Huỳnh Tấn Phát (/vi/; 15 February 1913 – 30 September 1989) was a Vietnamese architect, politician and revolutionary. He was the Prime Minister and de facto leader of the Provisional Revolutionary Government of South Vietnam during the Vietnam War. After unification, Phát became Deputy Prime Minister (Note: officially known as Deputy Chairman of the Council of Ministers) and Minister of Construction (Note: as Head of the State Commission for Basic Construction) before serving as Vice President of Vietnam (Note: officially known as Deputy Chairman of the Council of State) until his death. He is the designer of the flag of the National Liberation Front of South Vietnam.

== Early life and education ==
Huỳnh Tấn Phát born February 2, 1913 at Châu Hưng village, Hòa Quới canton, An Hóa district, Mỹ Tho province (later then known at Châu Hưng commune, Bình Đại district, Bến Tre province; now is Châu Hưng, Vĩnh Long province).

He studied architecture at the University of Hanoi. In 1940, he became the first Vietnamese architect to open a private architectural office in Saigon. In 1941, he won the first prize in the design contest of the Indochina Exhibition and Convention Center organized by the Governor General of Indochina Jean Decoux. He is the designer of the Hòa Bình Theater in Hòa Hưng and many iconic villas in District 1, Ho Chi Minh City.

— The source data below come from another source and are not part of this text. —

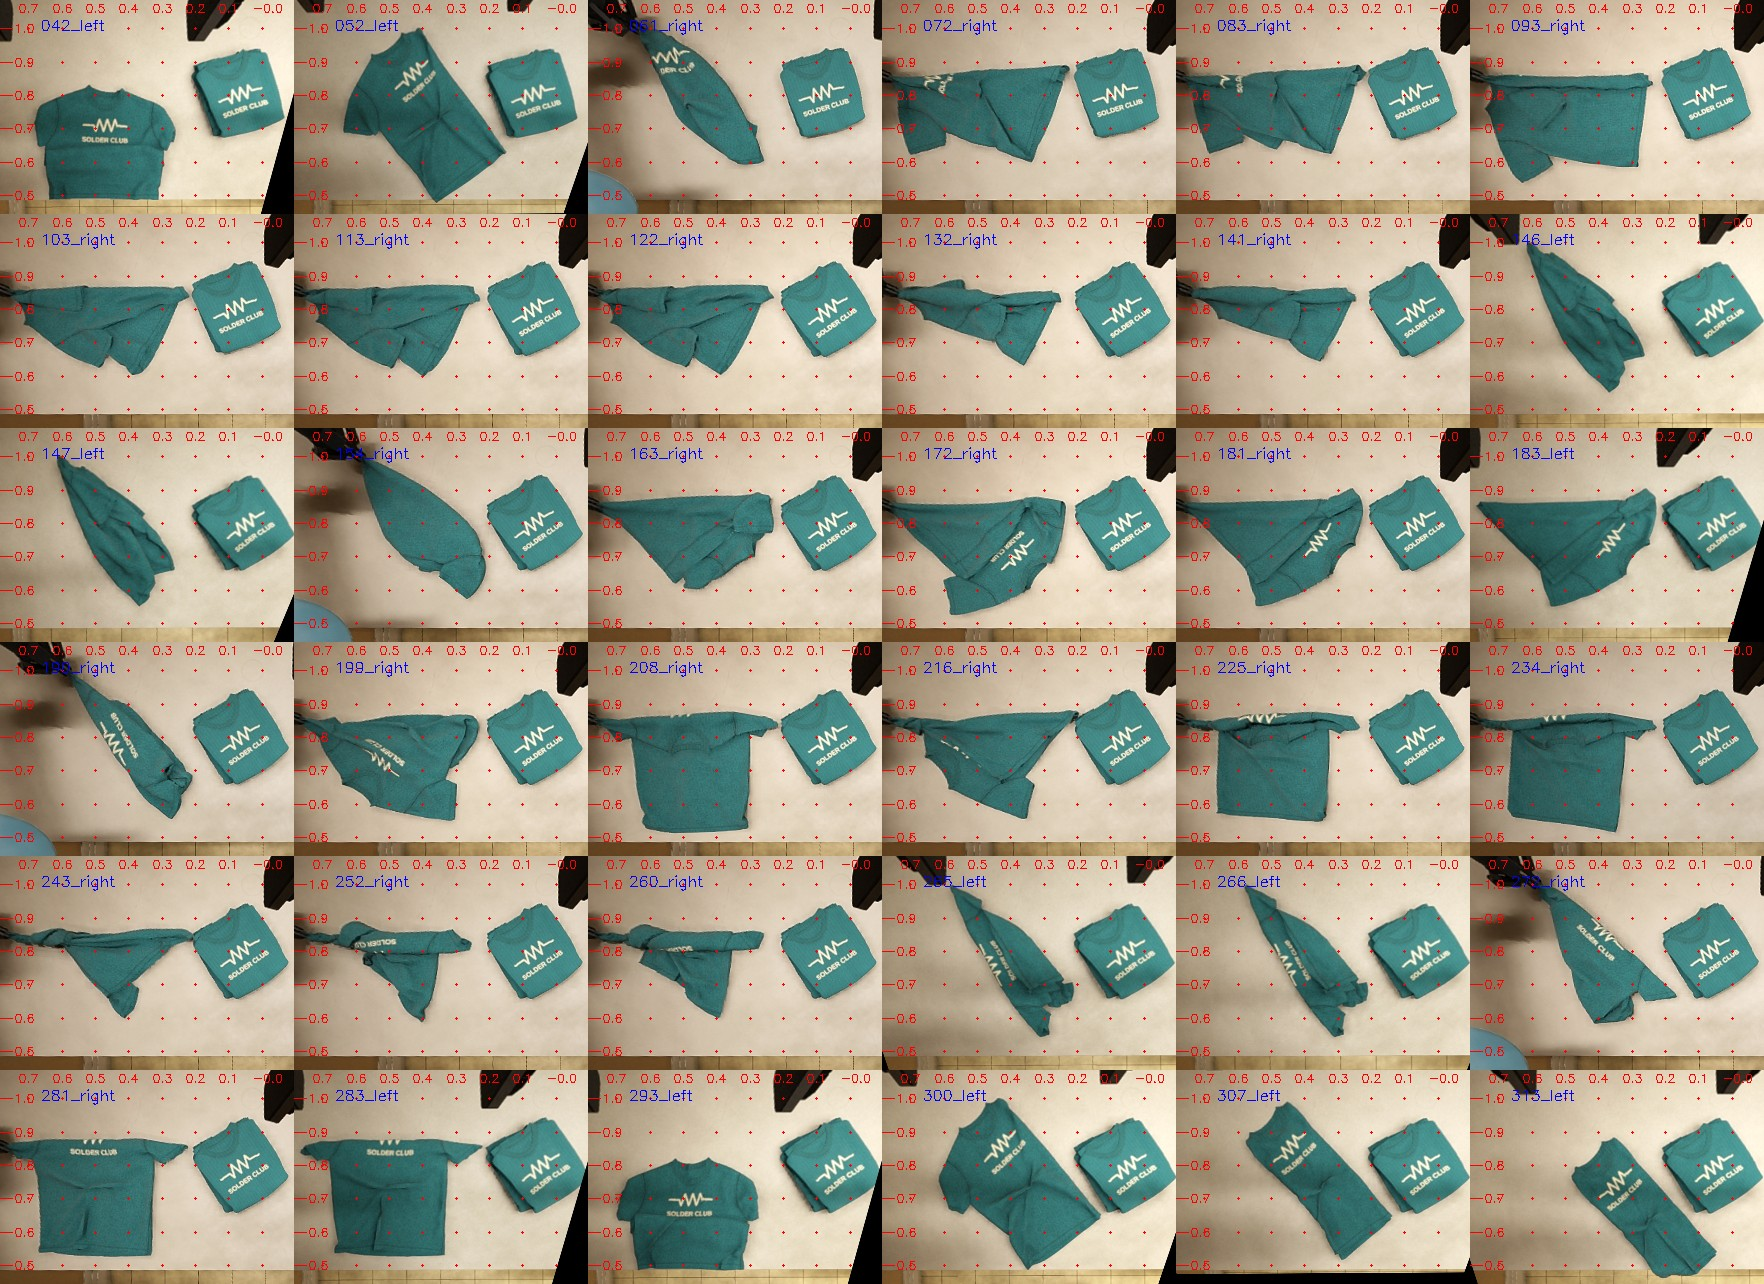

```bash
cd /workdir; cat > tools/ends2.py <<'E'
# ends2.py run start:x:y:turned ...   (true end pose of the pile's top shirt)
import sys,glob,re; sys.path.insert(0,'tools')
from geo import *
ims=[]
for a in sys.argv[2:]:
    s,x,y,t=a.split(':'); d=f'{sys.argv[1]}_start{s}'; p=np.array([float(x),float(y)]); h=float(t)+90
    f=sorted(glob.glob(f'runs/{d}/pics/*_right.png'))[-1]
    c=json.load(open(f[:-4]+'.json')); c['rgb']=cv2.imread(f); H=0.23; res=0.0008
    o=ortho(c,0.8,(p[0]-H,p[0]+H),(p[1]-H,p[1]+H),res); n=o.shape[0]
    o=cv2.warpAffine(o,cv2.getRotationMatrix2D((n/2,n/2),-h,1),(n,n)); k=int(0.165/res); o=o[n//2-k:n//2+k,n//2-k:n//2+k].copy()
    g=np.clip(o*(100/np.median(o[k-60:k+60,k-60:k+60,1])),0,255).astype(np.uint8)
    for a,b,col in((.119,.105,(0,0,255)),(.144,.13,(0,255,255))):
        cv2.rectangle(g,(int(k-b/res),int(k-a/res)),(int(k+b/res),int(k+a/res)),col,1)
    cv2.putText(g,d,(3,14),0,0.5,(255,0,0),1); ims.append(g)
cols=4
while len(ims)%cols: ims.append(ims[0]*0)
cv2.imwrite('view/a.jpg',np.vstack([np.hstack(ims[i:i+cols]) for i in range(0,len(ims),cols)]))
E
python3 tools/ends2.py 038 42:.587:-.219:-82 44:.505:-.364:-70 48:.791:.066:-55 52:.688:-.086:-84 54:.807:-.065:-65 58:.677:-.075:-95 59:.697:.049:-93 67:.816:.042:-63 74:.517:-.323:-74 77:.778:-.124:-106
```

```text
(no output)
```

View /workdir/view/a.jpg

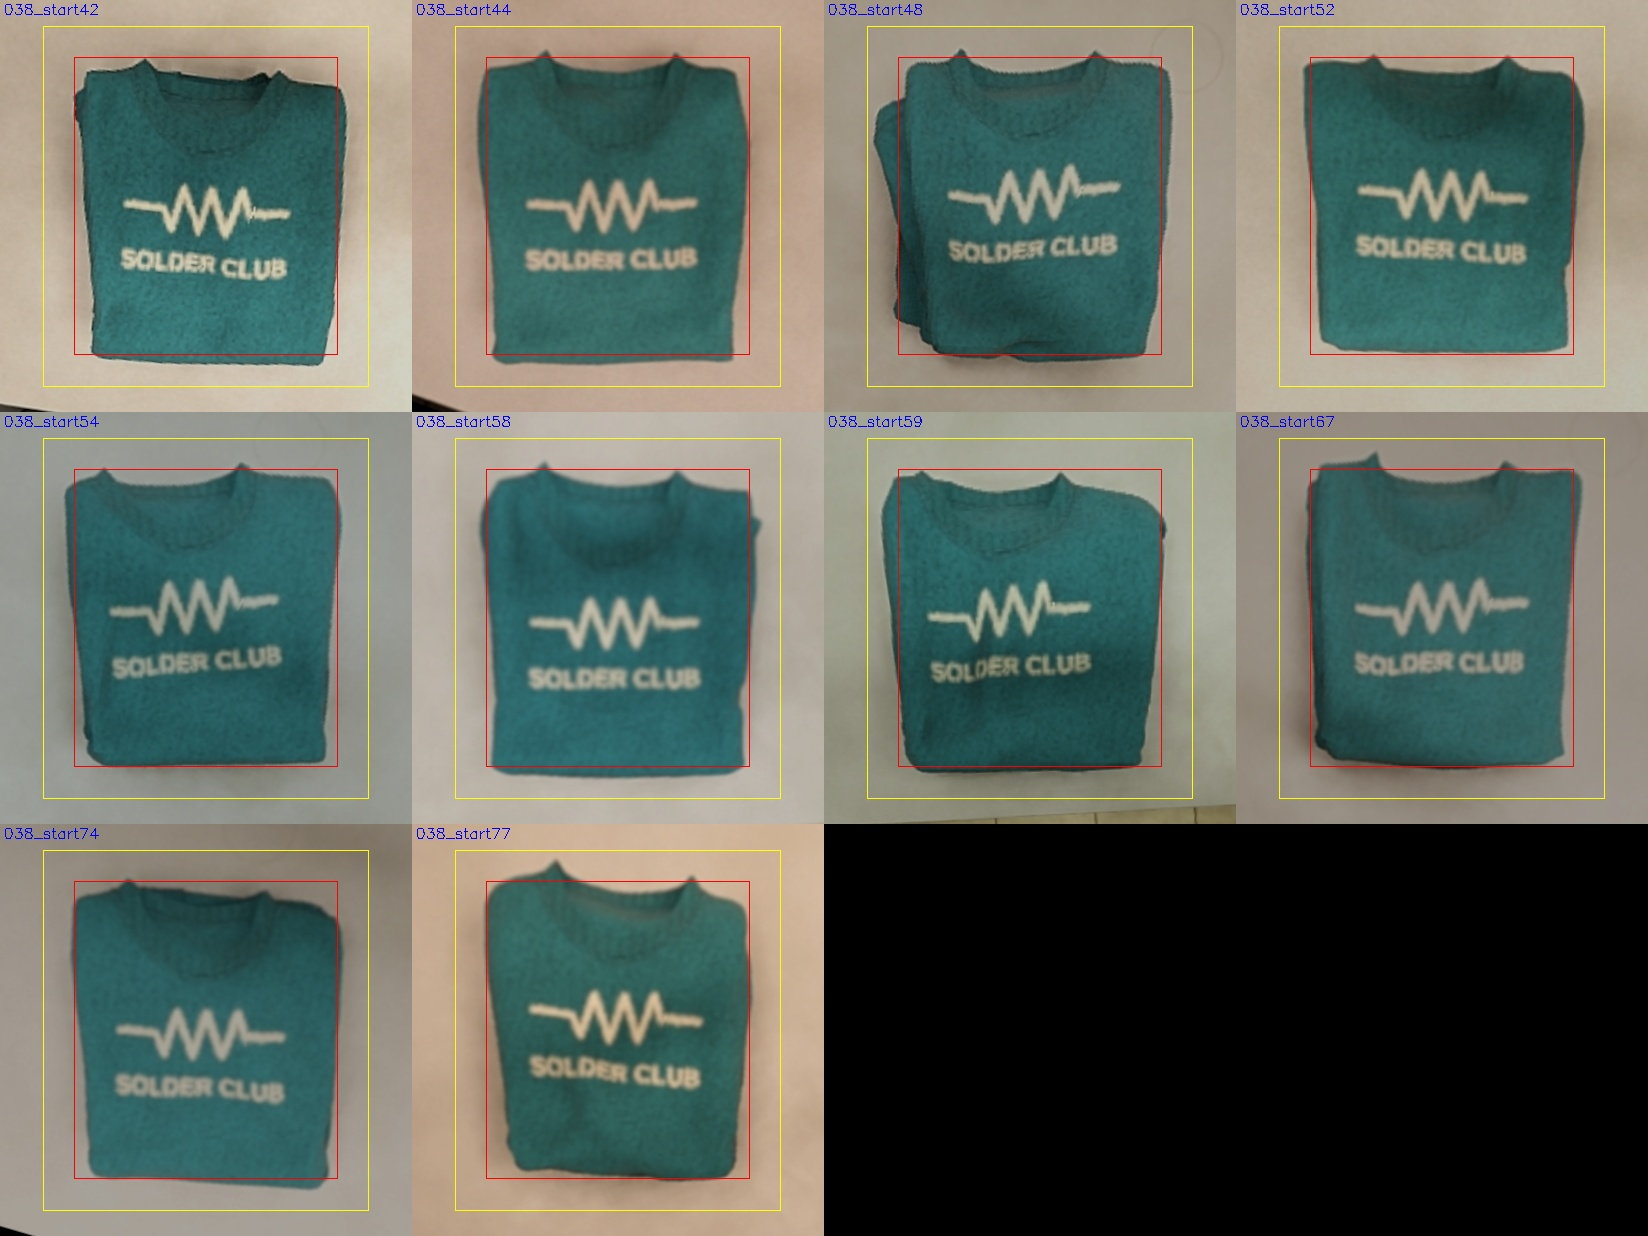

Phát later became an editor of the anti-French magazine Jeunesse (Youth) and a co-founder of the Vanguard Youth movement.

== Career ==
Huỳnh Tấn Phát joined the Indochinese Communist Party in March 1945, and began revolutionary activities in Saigon, whereupon he was appointed Deputy Director of the Information and Press Committee for Southern Vietnam. He was a member of the First National Assembly of the Democratic Republic of Vietnam (North Vietnam).

When the French re-occupied Saigon after World War II, he was arrested and sentenced to two years in prison. Upon his release, Phát resumed his revolutionary activities and in 1949 was appointed a Commissioner of the Administrative Resistance Committee for Southern Vietnam and directly managed the Free Voice of Saigon-Cho Lon Radio.

He later emerged as a leading chief theoretician of the Viet Cong (formally the National Liberation Front). Phát became Chairman of the Provisional Revolutionary Government of the Republic of South Vietnam (PRG) on its formation in 1969. Upon the surrender of the Republic of Vietnam government on 30 April 1975, the PRG became the nominal government of South Vietnam. He held this post until 2 July 1976, when the country was reunified with the North, making him the only communist South Vietnamese prime minister. From 1976 to 1982, he was a vice premier of Vietnam. In 1982, he became the Vice President of the Council of State and served in this position until his death in 1989. Between 1983 and 1988, Phát was also the Chairman of the Vietnamese Fatherland Front, a political coalition that included the Communist Party of Vietnam, the Democratic Party of Vietnam and the Socialist Party of Vietnam.

== Legacy ==
For his devotion to the communist cause, he was awarded the Order of Ho Chi Minh. Huỳnh Tấn Phát died 1989 in Ho Chi Minh City at the age of 76. Many streets in Vietnamese cities and provinces have been named after him; in Ho Chi Minh City, the Provincial Road 15, run through the former Nhà Bè district (before 1997) from Tân Thuận Bridge to Bình Khánh ferry has changed after his name shortly after his death.